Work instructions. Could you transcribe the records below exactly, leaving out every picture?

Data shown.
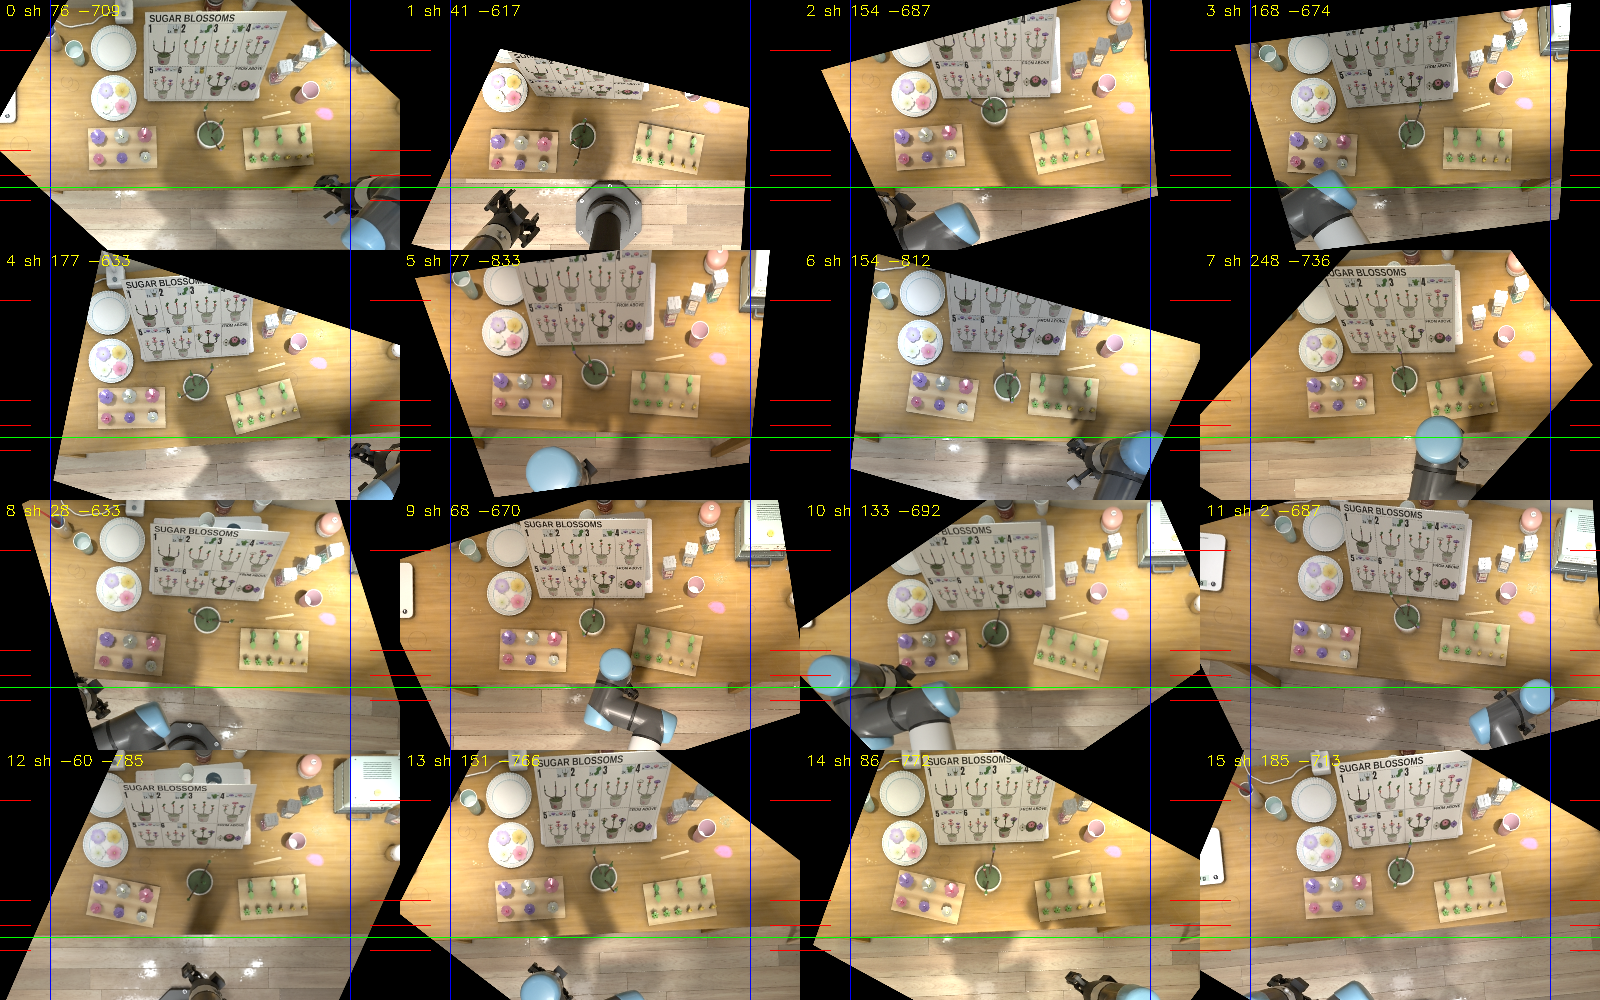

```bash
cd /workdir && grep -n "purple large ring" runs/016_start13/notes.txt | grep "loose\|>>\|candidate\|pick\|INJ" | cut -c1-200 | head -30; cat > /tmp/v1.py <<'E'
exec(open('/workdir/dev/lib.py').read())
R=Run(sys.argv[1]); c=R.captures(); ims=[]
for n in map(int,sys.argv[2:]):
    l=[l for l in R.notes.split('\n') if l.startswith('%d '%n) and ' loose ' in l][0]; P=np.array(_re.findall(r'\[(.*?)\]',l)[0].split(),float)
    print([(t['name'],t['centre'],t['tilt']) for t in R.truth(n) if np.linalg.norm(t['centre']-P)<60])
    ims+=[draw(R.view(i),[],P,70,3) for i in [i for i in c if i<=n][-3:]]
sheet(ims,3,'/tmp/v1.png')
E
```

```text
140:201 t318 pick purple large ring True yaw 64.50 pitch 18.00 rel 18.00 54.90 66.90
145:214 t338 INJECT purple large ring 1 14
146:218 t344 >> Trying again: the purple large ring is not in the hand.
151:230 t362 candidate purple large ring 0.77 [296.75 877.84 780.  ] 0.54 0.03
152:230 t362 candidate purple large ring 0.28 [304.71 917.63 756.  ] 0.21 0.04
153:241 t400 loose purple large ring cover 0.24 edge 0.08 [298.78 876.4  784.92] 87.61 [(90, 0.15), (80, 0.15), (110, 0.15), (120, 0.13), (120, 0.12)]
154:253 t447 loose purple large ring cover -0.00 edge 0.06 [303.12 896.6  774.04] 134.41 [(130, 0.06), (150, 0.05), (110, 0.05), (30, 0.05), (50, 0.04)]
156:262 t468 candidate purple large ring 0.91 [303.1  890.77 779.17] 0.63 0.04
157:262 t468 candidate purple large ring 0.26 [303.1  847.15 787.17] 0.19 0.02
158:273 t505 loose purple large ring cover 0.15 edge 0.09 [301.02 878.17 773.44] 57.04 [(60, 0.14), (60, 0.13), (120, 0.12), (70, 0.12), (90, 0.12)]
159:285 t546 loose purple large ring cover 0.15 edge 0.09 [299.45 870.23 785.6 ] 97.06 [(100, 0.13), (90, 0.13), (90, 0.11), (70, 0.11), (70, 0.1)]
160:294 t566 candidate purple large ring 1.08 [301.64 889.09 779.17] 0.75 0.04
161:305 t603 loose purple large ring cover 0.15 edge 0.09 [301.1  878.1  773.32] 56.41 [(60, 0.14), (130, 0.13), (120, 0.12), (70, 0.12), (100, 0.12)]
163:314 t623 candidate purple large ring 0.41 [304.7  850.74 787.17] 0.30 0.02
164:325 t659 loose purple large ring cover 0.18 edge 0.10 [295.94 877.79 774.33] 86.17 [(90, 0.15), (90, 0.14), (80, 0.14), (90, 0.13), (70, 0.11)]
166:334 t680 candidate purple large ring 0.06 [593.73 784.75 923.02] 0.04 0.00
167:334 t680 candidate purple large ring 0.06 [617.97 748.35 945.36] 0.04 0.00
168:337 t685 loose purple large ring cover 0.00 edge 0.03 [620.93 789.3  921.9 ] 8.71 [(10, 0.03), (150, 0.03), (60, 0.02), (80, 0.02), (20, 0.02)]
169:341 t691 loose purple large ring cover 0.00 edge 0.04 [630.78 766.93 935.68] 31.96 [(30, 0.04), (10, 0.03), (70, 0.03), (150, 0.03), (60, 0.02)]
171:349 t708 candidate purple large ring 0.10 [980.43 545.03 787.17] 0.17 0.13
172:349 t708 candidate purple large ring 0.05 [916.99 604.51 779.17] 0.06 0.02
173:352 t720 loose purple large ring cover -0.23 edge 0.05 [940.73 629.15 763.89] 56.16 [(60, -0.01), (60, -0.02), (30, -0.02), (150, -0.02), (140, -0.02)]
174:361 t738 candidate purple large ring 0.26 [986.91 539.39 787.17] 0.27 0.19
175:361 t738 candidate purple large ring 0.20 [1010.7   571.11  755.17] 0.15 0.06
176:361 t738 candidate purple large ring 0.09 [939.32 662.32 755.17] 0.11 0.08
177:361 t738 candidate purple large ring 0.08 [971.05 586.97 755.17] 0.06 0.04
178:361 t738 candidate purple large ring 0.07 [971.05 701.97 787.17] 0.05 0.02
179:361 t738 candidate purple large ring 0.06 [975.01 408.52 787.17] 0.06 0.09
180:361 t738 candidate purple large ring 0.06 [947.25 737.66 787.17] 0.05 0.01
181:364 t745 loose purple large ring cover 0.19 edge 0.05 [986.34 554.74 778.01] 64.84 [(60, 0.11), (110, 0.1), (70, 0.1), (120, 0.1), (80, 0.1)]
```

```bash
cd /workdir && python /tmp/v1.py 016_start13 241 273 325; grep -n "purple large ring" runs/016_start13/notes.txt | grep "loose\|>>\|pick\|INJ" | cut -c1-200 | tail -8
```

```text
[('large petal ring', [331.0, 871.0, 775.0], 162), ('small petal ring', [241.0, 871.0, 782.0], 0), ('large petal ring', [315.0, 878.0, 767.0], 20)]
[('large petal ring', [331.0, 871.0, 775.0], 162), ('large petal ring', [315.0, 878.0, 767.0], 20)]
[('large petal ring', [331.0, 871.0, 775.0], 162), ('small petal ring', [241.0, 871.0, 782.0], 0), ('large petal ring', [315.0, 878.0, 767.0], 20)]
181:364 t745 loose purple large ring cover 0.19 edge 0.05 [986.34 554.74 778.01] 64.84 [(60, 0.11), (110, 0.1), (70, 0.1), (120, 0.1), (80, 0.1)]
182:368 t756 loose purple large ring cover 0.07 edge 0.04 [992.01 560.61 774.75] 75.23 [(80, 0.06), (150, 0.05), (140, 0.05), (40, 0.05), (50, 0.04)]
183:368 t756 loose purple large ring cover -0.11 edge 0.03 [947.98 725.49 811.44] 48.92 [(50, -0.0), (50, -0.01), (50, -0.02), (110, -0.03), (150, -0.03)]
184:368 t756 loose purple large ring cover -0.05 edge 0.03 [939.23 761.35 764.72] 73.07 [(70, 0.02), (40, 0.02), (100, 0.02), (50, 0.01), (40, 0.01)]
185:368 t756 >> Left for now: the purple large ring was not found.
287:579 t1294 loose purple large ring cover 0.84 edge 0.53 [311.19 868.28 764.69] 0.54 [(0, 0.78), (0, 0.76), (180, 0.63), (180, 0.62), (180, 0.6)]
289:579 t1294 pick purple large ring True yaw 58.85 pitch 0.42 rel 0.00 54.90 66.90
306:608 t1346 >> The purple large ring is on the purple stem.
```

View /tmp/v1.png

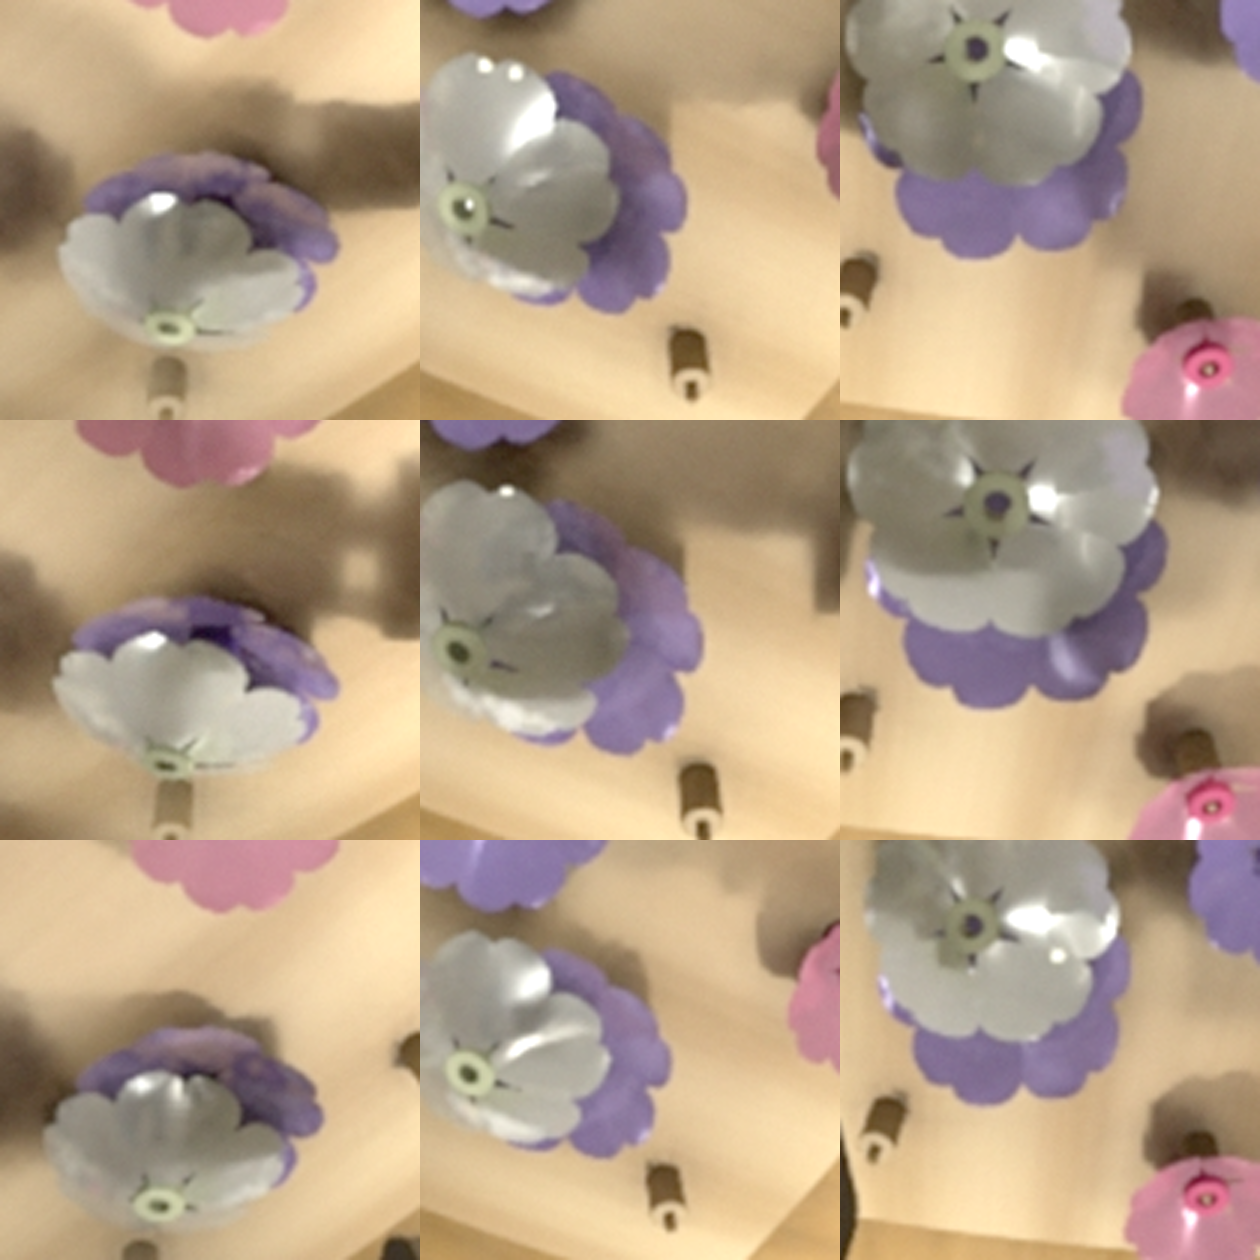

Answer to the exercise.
```bash
cd /workdir && grep -n "purple large ring" runs/016_start13/notes.txt | grep "loose\|>>\|candidate\|pick\|INJ" | cut -c1-200 | head -30; cat > /tmp/v1.py <<'E'
exec(open('/workdir/dev/lib.py').read())
R=Run(sys.argv[1]); c=R.captures(); ims=[]
for n in map(int,sys.argv[2:]):
    l=[l for l in R.notes.split('\n') if l.startswith('%d '%n) and ' loose ' in l][0]; P=np.array(_re.findall(r'\[(.*?)\]',l)[0].split(),float)
    print([(t['name'],t['centre'],t['tilt']) for t in R.truth(n) if np.linalg.norm(t['centre']-P)<60])
    ims+=[draw(R.view(i),[],P,70,3) for i in [i for i in c if i<=n][-3:]]
sheet(ims,3,'/tmp/v1.png')
E
```

```text
140:201 t318 pick purple large ring True yaw 64.50 pitch 18.00 rel 18.00 54.90 66.90
145:214 t338 INJECT purple large ring 1 14
146:218 t344 >> Trying again: the purple large ring is not in the hand.
151:230 t362 candidate purple large ring 0.77 [296.75 877.84 780.  ] 0.54 0.03
152:230 t362 candidate purple large ring 0.28 [304.71 917.63 756.  ] 0.21 0.04
153:241 t400 loose purple large ring cover 0.24 edge 0.08 [298.78 876.4  784.92] 87.61 [(90, 0.15), (80, 0.15), (110, 0.15), (120, 0.13), (120, 0.12)]
154:253 t447 loose purple large ring cover -0.00 edge 0.06 [303.12 896.6  774.04] 134.41 [(130, 0.06), (150, 0.05), (110, 0.05), (30, 0.05), (50, 0.04)]
156:262 t468 candidate purple large ring 0.91 [303.1  890.77 779.17] 0.63 0.04
157:262 t468 candidate purple large ring 0.26 [303.1  847.15 787.17] 0.19 0.02
158:273 t505 loose purple large ring cover 0.15 edge 0.09 [301.02 878.17 773.44] 57.04 [(60, 0.14), (60, 0.13), (120, 0.12), (70, 0.12), (90, 0.12)]
159:285 t546 loose purple large ring cover 0.15 edge 0.09 [299.45 870.23 785.6 ] 97.06 [(100, 0.13), (90, 0.13), (90, 0.11), (70, 0.11), (70, 0.1)]
160:294 t566 candidate purple large ring 1.08 [301.64 889.09 779.17] 0.75 0.04
161:305 t603 loose purple large ring cover 0.15 edge 0.09 [301.1  878.1  773.32] 56.41 [(60, 0.14), (130, 0.13), (120, 0.12), (70, 0.12), (100, 0.12)]
163:314 t623 candidate purple large ring 0.41 [304.7  850.74 787.17] 0.30 0.02
164:325 t659 loose purple large ring cover 0.18 edge 0.10 [295.94 877.79 774.33] 86.17 [(90, 0.15), (90, 0.14), (80, 0.14), (90, 0.13), (70, 0.11)]
166:334 t680 candidate purple large ring 0.06 [593.73 784.75 923.02] 0.04 0.00
167:334 t680 candidate purple large ring 0.06 [617.97 748.35 945.36] 0.04 0.00
168:337 t685 loose purple large ring cover 0.00 edge 0.03 [620.93 789.3  921.9 ] 8.71 [(10, 0.03), (150, 0.03), (60, 0.02), (80, 0.02), (20, 0.02)]
169:341 t691 loose purple large ring cover 0.00 edge 0.04 [630.78 766.93 935.68] 31.96 [(30, 0.04), (10, 0.03), (70, 0.03), (150, 0.03), (60, 0.02)]
171:349 t708 candidate purple large ring 0.10 [980.43 545.03 787.17] 0.17 0.13
172:349 t708 candidate purple large ring 0.05 [916.99 604.51 779.17] 0.06 0.02
173:352 t720 loose purple large ring cover -0.23 edge 0.05 [940.73 629.15 763.89] 56.16 [(60, -0.01), (60, -0.02), (30, -0.02), (150, -0.02), (140, -0.02)]
174:361 t738 candidate purple large ring 0.26 [986.91 539.39 787.17] 0.27 0.19
175:361 t738 candidate purple large ring 0.20 [1010.7   571.11  755.17] 0.15 0.06
176:361 t738 candidate purple large ring 0.09 [939.32 662.32 755.17] 0.11 0.08
177:361 t738 candidate purple large ring 0.08 [971.05 586.97 755.17] 0.06 0.04
178:361 t738 candidate purple large ring 0.07 [971.05 701.97 787.17] 0.05 0.02
179:361 t738 candidate purple large ring 0.06 [975.01 408.52 787.17] 0.06 0.09
180:361 t738 candidate purple large ring 0.06 [947.25 737.66 787.17] 0.05 0.01
181:364 t745 loose purple large ring cover 0.19 edge 0.05 [986.34 554.74 778.01] 64.84 [(60, 0.11), (110, 0.1), (70, 0.1), (120, 0.1), (80, 0.1)]
```

```bash
cd /workdir && python /tmp/v1.py 016_start13 241 273 325; grep -n "purple large ring" runs/016_start13/notes.txt | grep "loose\|>>\|pick\|INJ" | cut -c1-200 | tail -8
```

```text
[('large petal ring', [331.0, 871.0, 775.0], 162), ('small petal ring', [241.0, 871.0, 782.0], 0), ('large petal ring', [315.0, 878.0, 767.0], 20)]
[('large petal ring', [331.0, 871.0, 775.0], 162), ('large petal ring', [315.0, 878.0, 767.0], 20)]
[('large petal ring', [331.0, 871.0, 775.0], 162), ('small petal ring', [241.0, 871.0, 782.0], 0), ('large petal ring', [315.0, 878.0, 767.0], 20)]
181:364 t745 loose purple large ring cover 0.19 edge 0.05 [986.34 554.74 778.01] 64.84 [(60, 0.11), (110, 0.1), (70, 0.1), (120, 0.1), (80, 0.1)]
182:368 t756 loose purple large ring cover 0.07 edge 0.04 [992.01 560.61 774.75] 75.23 [(80, 0.06), (150, 0.05), (140, 0.05), (40, 0.05), (50, 0.04)]
183:368 t756 loose purple large ring cover -0.11 edge 0.03 [947.98 725.49 811.44] 48.92 [(50, -0.0), (50, -0.01), (50, -0.02), (110, -0.03), (150, -0.03)]
184:368 t756 loose purple large ring cover -0.05 edge 0.03 [939.23 761.35 764.72] 73.07 [(70, 0.02), (40, 0.02), (100, 0.02), (50, 0.01), (40, 0.01)]
185:368 t756 >> Left for now: the purple large ring was not found.
287:579 t1294 loose purple large ring cover 0.84 edge 0.53 [311.19 868.28 764.69] 0.54 [(0, 0.78), (0, 0.76), (180, 0.63), (180, 0.62), (180, 0.6)]
289:579 t1294 pick purple large ring True yaw 58.85 pitch 0.42 rel 0.00 54.90 66.90
306:608 t1346 >> The purple large ring is on the purple stem.
```

View /tmp/v1.png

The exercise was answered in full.